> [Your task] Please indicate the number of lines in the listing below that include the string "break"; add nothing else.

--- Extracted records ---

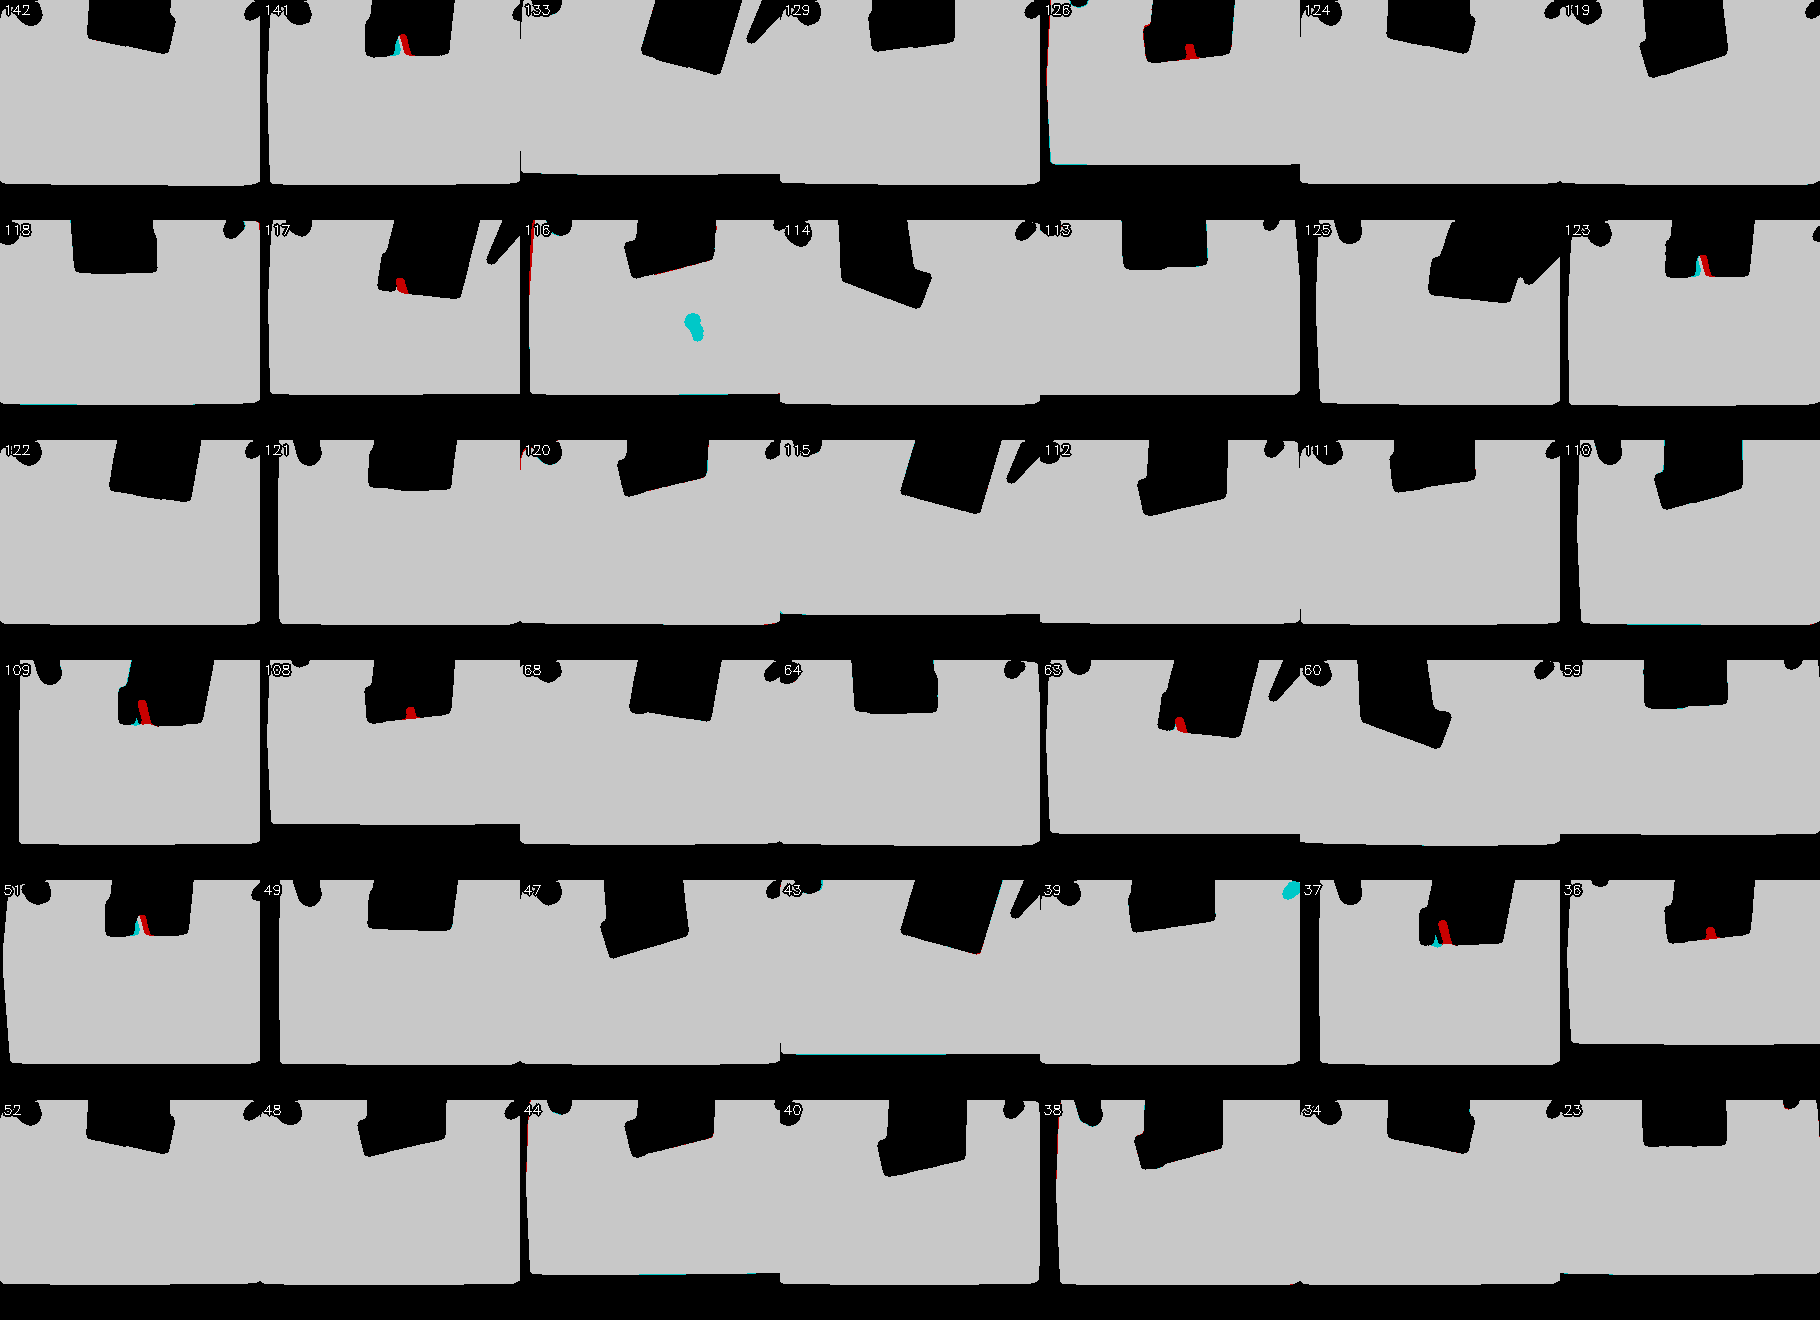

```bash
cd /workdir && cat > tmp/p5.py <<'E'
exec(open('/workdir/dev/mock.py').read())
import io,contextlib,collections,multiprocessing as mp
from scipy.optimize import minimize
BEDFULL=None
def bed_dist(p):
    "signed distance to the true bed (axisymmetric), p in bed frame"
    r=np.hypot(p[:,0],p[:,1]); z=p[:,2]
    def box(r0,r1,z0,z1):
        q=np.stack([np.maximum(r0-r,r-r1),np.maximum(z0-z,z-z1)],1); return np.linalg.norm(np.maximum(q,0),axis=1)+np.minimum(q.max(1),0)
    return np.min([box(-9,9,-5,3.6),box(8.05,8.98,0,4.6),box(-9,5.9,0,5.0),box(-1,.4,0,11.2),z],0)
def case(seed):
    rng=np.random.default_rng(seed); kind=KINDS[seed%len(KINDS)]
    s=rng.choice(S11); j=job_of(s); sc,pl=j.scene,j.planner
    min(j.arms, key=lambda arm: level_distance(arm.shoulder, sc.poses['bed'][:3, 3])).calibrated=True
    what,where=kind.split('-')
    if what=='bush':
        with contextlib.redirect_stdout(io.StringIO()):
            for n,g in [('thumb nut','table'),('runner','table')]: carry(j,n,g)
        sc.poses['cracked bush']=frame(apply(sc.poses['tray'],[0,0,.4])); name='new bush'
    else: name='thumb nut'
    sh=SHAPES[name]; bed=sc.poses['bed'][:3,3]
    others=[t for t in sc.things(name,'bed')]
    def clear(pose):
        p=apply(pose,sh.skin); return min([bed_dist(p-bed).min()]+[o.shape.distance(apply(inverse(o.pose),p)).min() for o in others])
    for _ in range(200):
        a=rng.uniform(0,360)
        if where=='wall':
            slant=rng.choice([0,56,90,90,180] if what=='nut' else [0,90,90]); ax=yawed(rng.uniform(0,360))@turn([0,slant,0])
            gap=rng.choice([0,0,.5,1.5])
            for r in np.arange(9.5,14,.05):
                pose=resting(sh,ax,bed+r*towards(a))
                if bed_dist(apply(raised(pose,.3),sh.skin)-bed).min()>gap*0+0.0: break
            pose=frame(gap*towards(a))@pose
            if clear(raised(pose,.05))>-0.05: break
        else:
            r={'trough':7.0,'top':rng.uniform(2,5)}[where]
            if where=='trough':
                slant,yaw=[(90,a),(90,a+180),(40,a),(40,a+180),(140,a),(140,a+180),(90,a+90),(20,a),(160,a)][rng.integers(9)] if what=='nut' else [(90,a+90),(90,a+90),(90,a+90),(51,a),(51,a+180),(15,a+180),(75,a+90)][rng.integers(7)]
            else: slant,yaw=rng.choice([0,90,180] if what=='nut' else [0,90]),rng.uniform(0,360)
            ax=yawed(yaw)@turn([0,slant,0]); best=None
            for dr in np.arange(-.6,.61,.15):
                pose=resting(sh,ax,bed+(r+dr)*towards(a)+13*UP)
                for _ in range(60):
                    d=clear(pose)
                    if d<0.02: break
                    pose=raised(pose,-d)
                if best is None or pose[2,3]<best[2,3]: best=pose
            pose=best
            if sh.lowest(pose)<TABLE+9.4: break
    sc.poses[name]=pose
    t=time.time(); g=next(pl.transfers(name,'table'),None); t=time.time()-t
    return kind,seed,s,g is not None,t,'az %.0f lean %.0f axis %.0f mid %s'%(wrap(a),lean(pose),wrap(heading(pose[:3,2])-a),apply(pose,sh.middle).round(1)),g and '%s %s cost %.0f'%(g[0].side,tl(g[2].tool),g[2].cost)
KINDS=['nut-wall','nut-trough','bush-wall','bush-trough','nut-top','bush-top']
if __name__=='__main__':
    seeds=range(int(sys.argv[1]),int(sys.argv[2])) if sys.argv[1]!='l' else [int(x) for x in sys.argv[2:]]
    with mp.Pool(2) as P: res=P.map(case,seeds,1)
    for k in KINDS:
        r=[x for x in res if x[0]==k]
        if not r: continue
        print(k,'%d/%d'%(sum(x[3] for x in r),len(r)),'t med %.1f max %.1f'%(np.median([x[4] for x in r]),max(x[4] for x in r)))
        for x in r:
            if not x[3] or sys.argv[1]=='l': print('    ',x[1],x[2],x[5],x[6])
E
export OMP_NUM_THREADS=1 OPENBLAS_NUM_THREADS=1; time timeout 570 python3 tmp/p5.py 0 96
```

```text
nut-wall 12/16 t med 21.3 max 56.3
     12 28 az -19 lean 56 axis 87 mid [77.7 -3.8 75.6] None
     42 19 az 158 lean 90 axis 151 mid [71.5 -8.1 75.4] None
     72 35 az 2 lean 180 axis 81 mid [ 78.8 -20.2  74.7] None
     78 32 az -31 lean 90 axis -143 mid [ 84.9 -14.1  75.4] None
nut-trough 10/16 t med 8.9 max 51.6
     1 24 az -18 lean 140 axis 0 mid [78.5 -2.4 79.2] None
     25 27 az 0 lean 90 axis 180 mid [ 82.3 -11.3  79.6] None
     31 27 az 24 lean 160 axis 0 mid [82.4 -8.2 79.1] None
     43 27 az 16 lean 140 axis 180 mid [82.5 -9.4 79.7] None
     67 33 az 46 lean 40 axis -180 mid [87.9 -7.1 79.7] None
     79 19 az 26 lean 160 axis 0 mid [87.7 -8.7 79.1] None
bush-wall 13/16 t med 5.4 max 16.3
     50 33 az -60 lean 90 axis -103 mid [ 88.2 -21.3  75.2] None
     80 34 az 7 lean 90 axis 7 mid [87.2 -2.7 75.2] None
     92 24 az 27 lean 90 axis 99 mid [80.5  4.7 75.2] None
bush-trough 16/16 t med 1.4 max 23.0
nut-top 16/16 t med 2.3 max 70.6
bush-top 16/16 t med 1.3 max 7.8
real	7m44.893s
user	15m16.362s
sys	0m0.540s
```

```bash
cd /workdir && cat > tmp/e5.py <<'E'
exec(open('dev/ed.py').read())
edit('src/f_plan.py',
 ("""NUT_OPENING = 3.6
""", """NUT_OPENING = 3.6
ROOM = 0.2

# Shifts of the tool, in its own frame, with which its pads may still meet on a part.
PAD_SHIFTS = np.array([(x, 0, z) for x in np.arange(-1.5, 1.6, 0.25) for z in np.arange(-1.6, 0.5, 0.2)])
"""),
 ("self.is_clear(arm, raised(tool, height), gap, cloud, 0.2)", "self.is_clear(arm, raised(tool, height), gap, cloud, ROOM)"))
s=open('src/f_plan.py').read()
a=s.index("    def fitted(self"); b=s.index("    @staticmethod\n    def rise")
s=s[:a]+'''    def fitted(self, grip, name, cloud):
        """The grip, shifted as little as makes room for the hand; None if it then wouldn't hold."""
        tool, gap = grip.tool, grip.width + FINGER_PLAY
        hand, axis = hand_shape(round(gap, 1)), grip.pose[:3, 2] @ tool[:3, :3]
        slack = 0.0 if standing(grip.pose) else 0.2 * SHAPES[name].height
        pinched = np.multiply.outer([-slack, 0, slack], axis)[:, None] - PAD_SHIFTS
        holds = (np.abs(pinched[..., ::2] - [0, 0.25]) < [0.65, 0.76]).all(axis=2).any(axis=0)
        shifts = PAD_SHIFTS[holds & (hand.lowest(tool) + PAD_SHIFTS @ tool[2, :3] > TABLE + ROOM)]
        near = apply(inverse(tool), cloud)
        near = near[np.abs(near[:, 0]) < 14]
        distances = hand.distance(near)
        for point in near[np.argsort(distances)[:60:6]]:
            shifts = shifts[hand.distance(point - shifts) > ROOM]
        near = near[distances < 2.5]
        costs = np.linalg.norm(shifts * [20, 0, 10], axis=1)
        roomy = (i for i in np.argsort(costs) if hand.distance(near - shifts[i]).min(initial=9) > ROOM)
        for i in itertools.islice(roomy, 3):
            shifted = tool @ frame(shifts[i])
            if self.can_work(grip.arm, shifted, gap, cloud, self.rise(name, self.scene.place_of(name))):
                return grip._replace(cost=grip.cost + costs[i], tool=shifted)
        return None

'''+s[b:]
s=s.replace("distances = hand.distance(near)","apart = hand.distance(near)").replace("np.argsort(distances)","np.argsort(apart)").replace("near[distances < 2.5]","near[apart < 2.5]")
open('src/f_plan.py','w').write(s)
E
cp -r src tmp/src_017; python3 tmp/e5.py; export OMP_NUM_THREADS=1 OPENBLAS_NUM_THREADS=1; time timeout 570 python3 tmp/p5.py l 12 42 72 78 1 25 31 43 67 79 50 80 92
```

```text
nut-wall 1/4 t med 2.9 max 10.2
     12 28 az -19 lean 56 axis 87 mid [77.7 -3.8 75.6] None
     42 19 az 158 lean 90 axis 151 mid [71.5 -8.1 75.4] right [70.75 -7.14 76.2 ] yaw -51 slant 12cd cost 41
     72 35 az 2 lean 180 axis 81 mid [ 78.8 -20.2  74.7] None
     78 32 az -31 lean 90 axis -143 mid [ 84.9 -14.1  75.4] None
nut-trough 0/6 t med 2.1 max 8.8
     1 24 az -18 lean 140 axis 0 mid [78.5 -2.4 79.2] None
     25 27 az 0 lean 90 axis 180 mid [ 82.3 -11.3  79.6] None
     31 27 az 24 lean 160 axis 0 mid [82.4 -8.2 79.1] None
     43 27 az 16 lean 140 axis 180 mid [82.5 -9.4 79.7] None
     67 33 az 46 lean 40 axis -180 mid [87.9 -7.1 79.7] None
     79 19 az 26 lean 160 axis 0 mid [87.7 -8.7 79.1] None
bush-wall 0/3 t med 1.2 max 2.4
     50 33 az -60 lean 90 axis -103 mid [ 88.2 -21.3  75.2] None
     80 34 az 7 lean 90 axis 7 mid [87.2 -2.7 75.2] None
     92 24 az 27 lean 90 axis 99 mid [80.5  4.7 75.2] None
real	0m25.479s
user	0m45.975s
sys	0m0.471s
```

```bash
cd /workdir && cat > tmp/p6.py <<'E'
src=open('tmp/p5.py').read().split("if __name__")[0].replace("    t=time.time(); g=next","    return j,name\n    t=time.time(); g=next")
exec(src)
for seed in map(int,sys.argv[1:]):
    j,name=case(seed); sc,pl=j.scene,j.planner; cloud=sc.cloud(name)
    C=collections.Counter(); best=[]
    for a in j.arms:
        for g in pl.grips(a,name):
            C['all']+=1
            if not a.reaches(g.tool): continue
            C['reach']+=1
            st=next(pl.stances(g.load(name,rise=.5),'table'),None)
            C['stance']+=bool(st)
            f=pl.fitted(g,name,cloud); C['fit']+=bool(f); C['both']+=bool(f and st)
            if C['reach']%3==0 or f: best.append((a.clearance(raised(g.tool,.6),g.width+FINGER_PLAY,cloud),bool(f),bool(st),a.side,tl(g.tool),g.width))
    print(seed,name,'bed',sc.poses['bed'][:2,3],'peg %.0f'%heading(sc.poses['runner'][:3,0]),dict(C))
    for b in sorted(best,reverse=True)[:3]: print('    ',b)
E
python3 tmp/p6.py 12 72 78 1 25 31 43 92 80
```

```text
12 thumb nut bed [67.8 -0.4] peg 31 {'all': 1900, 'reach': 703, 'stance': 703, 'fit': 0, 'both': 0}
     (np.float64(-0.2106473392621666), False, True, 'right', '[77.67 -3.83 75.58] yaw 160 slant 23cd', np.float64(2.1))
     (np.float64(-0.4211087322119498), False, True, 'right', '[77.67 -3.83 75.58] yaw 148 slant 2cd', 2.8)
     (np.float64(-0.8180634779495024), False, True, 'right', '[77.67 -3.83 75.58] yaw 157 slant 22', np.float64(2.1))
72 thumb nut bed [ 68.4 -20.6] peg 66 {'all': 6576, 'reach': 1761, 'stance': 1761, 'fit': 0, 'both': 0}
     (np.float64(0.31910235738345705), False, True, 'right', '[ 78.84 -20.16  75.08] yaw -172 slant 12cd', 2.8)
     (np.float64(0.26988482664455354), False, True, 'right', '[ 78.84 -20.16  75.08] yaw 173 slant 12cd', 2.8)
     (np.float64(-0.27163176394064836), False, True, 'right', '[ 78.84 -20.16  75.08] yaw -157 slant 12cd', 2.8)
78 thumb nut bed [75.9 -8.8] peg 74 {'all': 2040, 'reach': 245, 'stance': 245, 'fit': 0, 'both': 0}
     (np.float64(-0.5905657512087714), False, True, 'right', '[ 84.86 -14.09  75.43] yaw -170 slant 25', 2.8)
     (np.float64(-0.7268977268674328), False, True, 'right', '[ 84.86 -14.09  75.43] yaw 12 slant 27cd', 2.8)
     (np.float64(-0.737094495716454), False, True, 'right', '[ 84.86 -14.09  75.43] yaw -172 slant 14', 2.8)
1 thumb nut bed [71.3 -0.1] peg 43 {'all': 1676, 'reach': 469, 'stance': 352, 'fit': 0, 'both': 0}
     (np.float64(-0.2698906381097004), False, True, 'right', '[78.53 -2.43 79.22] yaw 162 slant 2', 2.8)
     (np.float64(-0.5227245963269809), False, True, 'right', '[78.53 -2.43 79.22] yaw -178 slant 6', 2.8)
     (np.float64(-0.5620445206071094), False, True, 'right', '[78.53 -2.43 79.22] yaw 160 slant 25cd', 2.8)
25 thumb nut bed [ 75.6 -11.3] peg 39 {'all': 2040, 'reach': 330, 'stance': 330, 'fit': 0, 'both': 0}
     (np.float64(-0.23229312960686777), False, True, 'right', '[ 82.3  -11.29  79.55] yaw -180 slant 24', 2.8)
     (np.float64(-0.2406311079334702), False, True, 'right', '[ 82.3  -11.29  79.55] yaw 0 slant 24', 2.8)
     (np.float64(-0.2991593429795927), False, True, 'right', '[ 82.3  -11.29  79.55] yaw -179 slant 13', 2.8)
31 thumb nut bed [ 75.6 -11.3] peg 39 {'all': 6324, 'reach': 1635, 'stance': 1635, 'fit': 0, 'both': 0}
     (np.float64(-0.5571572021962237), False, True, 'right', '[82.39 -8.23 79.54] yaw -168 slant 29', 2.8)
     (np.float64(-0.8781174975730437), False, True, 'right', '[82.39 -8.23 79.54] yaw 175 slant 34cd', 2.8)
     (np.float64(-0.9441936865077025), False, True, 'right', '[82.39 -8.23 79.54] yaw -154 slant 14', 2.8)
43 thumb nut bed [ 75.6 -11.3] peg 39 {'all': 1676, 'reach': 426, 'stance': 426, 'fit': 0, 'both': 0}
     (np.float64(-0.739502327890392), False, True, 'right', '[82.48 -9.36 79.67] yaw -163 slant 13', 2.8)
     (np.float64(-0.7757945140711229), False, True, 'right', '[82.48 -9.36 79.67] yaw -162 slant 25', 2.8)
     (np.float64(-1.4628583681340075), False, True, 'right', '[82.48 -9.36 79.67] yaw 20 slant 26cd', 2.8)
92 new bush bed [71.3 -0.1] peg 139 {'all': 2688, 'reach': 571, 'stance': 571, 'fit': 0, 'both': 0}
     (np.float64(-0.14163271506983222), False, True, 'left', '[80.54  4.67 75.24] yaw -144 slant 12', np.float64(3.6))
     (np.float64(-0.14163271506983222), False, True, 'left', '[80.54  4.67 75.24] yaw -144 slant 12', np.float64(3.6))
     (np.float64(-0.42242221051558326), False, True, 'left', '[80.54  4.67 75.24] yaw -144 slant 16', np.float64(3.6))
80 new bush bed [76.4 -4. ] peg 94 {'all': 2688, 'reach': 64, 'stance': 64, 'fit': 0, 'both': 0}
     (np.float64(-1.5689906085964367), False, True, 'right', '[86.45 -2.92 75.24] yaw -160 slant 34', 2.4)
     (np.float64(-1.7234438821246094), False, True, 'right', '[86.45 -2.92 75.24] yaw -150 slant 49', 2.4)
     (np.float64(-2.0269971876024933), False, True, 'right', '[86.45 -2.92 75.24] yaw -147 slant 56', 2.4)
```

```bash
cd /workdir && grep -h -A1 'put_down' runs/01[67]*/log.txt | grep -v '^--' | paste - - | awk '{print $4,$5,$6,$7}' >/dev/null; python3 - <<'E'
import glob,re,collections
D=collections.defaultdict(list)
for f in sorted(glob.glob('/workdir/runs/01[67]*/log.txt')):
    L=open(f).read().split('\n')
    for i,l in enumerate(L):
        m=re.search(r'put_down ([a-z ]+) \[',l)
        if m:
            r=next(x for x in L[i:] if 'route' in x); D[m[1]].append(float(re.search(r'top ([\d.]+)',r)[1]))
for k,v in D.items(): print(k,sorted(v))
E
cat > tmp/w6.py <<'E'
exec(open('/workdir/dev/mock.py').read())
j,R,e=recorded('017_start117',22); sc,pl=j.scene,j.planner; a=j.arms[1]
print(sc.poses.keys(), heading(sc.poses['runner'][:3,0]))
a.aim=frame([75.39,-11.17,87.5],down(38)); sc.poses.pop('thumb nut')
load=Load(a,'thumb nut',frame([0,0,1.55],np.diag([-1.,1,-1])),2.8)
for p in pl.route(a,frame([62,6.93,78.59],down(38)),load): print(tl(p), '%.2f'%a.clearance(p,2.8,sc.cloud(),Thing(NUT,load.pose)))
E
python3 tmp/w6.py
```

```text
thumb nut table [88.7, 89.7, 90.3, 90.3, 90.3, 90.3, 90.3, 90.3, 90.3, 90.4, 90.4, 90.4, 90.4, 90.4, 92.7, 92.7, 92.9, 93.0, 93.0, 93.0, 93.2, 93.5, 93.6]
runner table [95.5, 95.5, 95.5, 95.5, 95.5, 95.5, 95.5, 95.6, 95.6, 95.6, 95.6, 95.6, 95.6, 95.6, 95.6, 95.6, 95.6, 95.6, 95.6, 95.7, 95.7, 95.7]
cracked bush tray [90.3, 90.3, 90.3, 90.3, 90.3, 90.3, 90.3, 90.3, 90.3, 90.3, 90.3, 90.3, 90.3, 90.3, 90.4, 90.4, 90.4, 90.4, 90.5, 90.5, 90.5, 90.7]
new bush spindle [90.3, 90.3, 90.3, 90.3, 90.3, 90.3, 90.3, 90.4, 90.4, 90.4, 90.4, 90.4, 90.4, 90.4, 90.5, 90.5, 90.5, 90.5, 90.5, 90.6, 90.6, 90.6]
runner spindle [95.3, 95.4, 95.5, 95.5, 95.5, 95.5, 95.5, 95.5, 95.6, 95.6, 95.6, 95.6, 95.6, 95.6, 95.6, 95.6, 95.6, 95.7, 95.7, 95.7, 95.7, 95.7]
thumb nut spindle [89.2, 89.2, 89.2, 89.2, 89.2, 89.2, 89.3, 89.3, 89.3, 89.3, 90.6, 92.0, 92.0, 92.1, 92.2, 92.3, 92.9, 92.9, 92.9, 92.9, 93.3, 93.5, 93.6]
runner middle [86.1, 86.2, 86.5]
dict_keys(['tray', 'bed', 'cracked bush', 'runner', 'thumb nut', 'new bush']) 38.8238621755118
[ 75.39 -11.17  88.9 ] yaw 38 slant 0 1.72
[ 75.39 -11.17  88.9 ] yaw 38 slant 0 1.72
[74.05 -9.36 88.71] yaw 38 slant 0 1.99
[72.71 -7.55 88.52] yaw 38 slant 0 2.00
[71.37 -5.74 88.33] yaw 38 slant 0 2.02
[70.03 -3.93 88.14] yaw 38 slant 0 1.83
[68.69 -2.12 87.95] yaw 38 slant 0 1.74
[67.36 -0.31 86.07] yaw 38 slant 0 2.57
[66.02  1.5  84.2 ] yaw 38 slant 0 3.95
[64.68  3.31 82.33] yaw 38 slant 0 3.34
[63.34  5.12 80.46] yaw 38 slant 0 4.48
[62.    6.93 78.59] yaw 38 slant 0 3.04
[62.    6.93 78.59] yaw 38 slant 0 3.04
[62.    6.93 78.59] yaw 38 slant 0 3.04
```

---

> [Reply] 4